She laughed bitterly around her sip. “Take a guess.”
Bottoms up. So she couldn’t see the way he looked at her.
She wiped her mouth with the back of her hand, and, without looking (at the box but more importantly him ), wrestled out another bottle.
Ladybug held it out for him. He took it.
“Which is it for you?” she asked, looking up at the sky and hearing his bottle hiss open. “Did the cat finally get the cream?”
Chat Noir chuckled, and swallowed down a gulp. “You used to say that every time you kissed me.”
Her tone turned acerbic. “I really don’t want to talk about kissing you, right now.”
“Right.” He toyed with the bottle cap. “Sorry.”
Bottoms up — both of them, this time.
Tikki told Marinette off for her self-destructive endeavours. But there she was with a six-pack of Kronenbourg and her ex-boyfriend.
She was sure the latter was killing her the quickest.
Still looking at the sky, Ladybug sighed, and rested her head on his shoulder.
“They found new tenants for our room.” Just saying it made tears spring up to her eyes. She rubbed at her lashes perfunctorily.
“Oh?” he said. His fist tightened on the bottle. “Who has it now?”
“Some couple, I think. Older than us.”
“You think they’ll change the mattress?”
“God, I hope so.”
For the first time that evening, she lifted her head to him. They gazed at each other for a moment, then laughed.
Lager bottle in hand, Chat Noir wrapped his arm around her, and kissed the top of her head. “Remember that time I spilled tea all over the bed sheets?”
She smiled. Of course she did. Even now, whenever she sat undressed at the lip of the bathtub and waited for it to fill, Marinette traced the burn mark on her thigh.
“That was awful.

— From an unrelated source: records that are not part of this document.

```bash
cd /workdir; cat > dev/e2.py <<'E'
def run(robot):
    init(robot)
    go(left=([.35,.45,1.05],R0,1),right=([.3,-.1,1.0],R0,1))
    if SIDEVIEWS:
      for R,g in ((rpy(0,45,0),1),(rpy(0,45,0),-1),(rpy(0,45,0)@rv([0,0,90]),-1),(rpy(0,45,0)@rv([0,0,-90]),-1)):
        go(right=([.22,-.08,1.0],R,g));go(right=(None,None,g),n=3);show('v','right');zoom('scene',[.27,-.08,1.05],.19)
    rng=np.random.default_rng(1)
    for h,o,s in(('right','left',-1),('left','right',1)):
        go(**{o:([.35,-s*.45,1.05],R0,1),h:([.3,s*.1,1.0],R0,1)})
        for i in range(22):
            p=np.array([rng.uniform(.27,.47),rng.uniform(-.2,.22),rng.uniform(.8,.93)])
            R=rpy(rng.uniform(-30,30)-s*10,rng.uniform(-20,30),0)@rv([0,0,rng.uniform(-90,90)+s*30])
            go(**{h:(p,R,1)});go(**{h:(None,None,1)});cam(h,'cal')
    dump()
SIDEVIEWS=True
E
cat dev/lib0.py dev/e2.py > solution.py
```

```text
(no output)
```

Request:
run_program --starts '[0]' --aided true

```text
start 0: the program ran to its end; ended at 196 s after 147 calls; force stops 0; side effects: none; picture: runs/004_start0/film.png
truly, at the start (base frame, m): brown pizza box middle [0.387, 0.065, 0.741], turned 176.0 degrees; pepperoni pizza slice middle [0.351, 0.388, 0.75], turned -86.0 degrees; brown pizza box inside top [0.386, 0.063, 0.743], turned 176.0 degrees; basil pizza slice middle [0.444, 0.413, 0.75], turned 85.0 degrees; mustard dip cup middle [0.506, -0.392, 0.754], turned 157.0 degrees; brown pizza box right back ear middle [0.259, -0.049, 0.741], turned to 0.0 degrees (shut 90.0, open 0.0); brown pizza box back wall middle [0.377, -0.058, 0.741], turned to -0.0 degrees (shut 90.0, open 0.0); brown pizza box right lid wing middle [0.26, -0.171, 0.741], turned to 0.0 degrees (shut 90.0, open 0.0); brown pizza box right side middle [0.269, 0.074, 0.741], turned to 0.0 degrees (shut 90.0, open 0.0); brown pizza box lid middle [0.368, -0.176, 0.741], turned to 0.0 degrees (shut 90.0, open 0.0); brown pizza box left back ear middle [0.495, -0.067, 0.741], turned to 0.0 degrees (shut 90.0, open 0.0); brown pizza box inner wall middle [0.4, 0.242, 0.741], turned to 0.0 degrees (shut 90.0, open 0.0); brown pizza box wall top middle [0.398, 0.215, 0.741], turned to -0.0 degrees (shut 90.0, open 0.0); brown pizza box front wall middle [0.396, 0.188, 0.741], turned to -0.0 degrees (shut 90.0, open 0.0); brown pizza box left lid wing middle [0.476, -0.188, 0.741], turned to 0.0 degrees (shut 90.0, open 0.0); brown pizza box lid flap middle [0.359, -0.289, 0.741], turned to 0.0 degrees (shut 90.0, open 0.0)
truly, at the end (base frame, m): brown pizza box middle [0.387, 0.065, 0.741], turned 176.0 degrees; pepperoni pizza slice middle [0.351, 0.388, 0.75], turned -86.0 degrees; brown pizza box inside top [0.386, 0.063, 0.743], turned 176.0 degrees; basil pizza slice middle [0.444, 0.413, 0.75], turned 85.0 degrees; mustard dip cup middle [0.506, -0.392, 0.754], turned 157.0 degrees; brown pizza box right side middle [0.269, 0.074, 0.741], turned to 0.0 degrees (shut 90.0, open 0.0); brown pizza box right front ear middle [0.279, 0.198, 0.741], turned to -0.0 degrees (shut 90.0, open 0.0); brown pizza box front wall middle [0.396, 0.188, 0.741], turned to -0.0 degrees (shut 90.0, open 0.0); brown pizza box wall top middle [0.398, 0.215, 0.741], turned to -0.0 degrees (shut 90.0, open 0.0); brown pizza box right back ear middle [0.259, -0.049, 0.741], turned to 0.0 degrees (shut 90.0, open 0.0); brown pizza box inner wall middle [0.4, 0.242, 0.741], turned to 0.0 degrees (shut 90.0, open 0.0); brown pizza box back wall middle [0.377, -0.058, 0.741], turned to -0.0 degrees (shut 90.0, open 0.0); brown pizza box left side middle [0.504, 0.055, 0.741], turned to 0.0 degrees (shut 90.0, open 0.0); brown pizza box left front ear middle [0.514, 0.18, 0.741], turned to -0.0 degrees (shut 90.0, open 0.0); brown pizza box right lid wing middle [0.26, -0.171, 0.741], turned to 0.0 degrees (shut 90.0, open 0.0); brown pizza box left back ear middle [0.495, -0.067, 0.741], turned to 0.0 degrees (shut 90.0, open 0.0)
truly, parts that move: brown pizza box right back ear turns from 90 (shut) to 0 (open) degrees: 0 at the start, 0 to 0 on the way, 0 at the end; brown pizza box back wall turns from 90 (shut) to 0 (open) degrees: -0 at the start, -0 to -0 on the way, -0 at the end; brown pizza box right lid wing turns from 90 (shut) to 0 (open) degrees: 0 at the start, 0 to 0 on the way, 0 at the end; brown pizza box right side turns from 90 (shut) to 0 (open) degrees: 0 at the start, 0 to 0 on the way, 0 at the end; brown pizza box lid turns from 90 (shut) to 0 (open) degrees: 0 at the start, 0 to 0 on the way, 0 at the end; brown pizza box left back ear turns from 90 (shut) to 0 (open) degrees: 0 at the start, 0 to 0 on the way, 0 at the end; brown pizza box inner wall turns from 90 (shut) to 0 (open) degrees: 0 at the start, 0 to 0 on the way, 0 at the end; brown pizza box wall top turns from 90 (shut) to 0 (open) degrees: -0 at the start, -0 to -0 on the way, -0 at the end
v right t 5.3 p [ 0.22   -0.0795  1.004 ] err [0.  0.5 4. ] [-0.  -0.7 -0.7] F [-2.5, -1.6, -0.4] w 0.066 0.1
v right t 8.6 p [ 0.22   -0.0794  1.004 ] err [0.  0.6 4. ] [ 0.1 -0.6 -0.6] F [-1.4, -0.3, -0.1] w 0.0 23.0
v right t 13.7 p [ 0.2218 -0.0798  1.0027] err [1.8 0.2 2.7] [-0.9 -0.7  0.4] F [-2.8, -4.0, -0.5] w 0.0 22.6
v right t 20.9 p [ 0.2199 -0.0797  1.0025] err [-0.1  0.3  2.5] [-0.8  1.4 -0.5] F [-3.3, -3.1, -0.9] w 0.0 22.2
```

I still don’t know why you thought you could balance a cup on the bed,” she said.
“Neither. I wasn’t really thinking that evening.”
“Yeah.” She closed her eyes, still smiling, reliving an old happiness. “Neither was I.”
The apartment was cheap, which was the only reason she had agreed to it. They split the rent, using it as their own makeshift infirmary for when they came out of battles worse for wear.
But then they grew up, grew into a relationship infused with hormones, and their heat packs and cold compresses were quickly supplanted by each other’s arms.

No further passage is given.